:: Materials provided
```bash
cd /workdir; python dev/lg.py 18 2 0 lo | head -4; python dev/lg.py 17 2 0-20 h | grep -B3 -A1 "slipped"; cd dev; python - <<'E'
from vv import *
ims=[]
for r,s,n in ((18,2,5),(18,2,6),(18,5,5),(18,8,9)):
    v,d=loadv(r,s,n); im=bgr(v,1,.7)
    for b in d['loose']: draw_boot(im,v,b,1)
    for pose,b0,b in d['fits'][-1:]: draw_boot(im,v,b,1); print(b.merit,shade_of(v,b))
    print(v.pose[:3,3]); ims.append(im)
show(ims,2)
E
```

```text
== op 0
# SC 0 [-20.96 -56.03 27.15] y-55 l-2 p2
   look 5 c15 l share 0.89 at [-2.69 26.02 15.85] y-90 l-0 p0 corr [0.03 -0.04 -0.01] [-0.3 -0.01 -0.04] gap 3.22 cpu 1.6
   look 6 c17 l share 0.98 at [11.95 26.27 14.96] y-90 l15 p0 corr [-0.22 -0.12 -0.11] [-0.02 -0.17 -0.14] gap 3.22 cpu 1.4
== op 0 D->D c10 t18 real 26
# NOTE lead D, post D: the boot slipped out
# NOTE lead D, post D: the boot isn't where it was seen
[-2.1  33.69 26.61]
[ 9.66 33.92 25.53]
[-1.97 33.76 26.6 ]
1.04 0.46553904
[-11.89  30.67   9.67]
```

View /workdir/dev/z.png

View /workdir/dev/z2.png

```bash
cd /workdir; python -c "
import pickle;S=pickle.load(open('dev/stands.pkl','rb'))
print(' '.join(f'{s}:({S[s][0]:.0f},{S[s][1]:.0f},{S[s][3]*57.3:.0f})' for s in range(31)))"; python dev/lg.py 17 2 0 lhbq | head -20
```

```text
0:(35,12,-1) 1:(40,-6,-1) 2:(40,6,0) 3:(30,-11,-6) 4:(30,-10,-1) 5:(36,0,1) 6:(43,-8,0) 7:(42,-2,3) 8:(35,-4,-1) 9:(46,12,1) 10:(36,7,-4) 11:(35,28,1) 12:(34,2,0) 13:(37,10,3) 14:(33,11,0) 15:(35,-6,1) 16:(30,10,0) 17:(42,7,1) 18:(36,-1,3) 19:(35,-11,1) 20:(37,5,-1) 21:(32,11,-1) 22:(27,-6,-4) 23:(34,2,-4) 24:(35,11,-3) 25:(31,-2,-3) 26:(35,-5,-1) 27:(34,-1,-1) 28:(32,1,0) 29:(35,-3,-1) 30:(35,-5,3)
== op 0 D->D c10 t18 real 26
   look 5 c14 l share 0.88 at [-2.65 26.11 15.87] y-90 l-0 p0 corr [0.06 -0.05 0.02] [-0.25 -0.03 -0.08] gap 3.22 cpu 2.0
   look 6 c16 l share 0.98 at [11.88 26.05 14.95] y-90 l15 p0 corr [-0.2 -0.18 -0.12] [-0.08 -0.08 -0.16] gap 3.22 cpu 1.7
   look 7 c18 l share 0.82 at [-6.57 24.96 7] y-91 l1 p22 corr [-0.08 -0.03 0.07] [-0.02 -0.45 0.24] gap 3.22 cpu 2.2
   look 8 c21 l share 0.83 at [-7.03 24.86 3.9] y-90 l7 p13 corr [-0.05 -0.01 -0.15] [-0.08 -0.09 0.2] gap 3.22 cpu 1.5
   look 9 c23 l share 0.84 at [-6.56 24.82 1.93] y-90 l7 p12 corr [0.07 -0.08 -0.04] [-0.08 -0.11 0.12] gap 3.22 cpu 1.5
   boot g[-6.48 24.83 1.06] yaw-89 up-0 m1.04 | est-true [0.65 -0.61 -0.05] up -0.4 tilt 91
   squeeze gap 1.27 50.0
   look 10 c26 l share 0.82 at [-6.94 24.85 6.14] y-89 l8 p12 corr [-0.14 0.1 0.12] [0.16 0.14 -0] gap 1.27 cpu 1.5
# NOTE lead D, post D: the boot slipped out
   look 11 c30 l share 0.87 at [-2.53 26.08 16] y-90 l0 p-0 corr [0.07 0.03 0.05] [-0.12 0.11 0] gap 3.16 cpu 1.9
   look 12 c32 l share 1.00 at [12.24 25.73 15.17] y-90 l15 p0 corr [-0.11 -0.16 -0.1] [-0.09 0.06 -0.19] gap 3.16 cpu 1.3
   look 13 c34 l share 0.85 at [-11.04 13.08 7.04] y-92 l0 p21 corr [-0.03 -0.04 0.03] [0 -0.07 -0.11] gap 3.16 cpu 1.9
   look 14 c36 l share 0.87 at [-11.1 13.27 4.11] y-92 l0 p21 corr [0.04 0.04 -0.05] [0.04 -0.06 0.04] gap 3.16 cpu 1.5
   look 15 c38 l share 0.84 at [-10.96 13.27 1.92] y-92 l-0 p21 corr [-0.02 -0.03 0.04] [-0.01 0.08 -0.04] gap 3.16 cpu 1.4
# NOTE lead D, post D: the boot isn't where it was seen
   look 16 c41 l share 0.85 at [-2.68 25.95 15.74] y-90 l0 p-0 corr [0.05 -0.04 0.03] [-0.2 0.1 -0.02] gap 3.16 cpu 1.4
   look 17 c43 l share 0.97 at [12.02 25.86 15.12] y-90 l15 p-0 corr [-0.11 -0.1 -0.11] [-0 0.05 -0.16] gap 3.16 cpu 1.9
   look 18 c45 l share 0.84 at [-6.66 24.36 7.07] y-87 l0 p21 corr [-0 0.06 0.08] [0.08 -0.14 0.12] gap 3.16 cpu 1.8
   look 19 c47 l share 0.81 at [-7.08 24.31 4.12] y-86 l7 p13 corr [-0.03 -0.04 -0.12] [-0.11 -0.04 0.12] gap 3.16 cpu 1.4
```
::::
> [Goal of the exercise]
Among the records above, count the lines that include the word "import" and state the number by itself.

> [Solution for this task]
2